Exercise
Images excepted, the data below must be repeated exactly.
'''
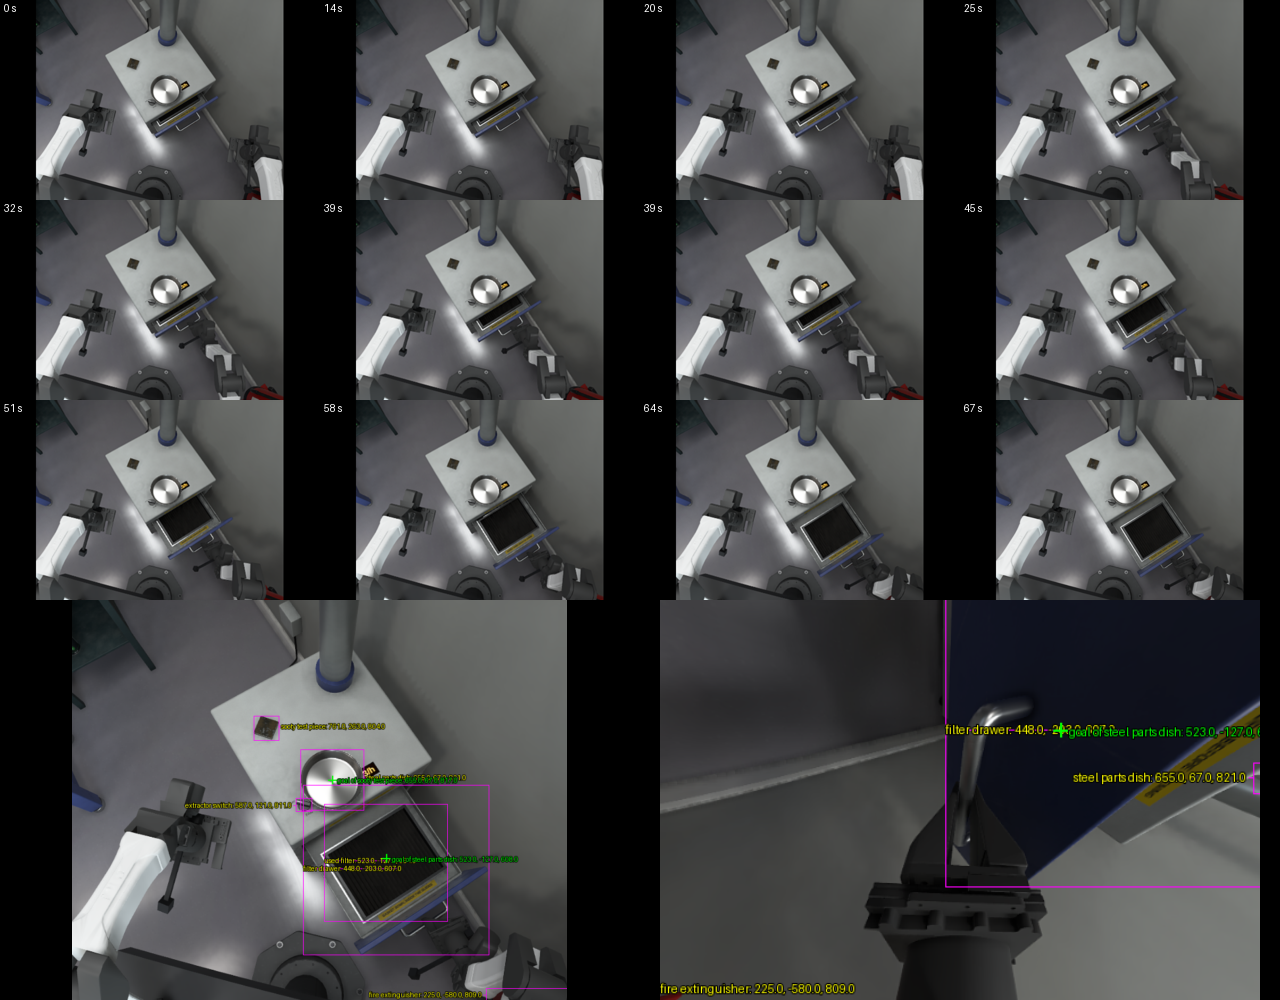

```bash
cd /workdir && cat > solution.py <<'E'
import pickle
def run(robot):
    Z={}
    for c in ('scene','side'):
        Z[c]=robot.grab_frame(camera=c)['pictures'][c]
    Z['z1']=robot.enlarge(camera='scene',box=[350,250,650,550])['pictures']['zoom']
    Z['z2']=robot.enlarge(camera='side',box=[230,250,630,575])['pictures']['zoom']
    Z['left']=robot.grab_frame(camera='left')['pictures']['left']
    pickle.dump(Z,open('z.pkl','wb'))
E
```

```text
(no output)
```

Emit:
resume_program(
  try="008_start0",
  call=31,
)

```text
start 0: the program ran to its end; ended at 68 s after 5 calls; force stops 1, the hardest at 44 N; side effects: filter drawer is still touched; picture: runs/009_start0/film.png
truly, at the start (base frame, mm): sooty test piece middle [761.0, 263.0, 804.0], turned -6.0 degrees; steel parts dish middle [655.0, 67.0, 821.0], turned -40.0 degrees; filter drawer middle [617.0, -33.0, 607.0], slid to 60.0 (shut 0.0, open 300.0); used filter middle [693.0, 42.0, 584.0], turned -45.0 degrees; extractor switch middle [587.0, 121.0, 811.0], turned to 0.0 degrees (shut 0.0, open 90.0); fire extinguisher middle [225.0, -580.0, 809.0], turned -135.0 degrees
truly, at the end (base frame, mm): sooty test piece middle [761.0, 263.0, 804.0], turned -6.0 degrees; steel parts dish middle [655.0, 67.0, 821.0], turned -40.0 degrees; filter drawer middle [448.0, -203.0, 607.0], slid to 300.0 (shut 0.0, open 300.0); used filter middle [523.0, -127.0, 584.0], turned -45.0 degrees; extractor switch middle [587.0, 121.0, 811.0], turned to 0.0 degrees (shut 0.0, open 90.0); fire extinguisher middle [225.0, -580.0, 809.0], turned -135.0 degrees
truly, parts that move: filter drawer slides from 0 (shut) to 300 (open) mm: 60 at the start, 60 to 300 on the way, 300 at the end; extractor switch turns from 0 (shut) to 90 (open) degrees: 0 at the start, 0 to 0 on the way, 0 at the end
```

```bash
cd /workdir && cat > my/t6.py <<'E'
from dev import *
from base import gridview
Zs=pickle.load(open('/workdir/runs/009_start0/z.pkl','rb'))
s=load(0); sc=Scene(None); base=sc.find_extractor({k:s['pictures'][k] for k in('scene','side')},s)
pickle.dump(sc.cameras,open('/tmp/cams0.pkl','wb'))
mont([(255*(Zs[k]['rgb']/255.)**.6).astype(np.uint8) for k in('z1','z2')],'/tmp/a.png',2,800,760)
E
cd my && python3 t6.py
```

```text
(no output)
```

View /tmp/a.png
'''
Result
```bash
cd /workdir && cat > solution.py <<'E'
import pickle
def run(robot):
    Z={}
    for c in ('scene','side'):
        Z[c]=robot.grab_frame(camera=c)['pictures'][c]
    Z['z1']=robot.enlarge(camera='scene',box=[350,250,650,550])['pictures']['zoom']
    Z['z2']=robot.enlarge(camera='side',box=[230,250,630,575])['pictures']['zoom']
    Z['left']=robot.grab_frame(camera='left')['pictures']['left']
    pickle.dump(Z,open('z.pkl','wb'))
E
```

```text
(no output)
```

Emit:
resume_program(
  try="008_start0",
  call=31,
)

```text
start 0: the program ran to its end; ended at 68 s after 5 calls; force stops 1, the hardest at 44 N; side effects: filter drawer is still touched; picture: runs/009_start0/film.png
truly, at the start (base frame, mm): sooty test piece middle [761.0, 263.0, 804.0], turned -6.0 degrees; steel parts dish middle [655.0, 67.0, 821.0], turned -40.0 degrees; filter drawer middle [617.0, -33.0, 607.0], slid to 60.0 (shut 0.0, open 300.0); used filter middle [693.0, 42.0, 584.0], turned -45.0 degrees; extractor switch middle [587.0, 121.0, 811.0], turned to 0.0 degrees (shut 0.0, open 90.0); fire extinguisher middle [225.0, -580.0, 809.0], turned -135.0 degrees
truly, at the end (base frame, mm): sooty test piece middle [761.0, 263.0, 804.0], turned -6.0 degrees; steel parts dish middle [655.0, 67.0, 821.0], turned -40.0 degrees; filter drawer middle [448.0, -203.0, 607.0], slid to 300.0 (shut 0.0, open 300.0); used filter middle [523.0, -127.0, 584.0], turned -45.0 degrees; extractor switch middle [587.0, 121.0, 811.0], turned to 0.0 degrees (shut 0.0, open 90.0); fire extinguisher middle [225.0, -580.0, 809.0], turned -135.0 degrees
truly, parts that move: filter drawer slides from 0 (shut) to 300 (open) mm: 60 at the start, 60 to 300 on the way, 300 at the end; extractor switch turns from 0 (shut) to 90 (open) degrees: 0 at the start, 0 to 0 on the way, 0 at the end
```

```bash
cd /workdir && cat > my/t6.py <<'E'
from dev import *
from base import gridview
Zs=pickle.load(open('/workdir/runs/009_start0/z.pkl','rb'))
s=load(0); sc=Scene(None); base=sc.find_extractor({k:s['pictures'][k] for k in('scene','side')},s)
pickle.dump(sc.cameras,open('/tmp/cams0.pkl','wb'))
mont([(255*(Zs[k]['rgb']/255.)**.6).astype(np.uint8) for k in('z1','z2')],'/tmp/a.png',2,800,760)
E
cd my && python3 t6.py
```

```text
(no output)
```

View /tmp/a.png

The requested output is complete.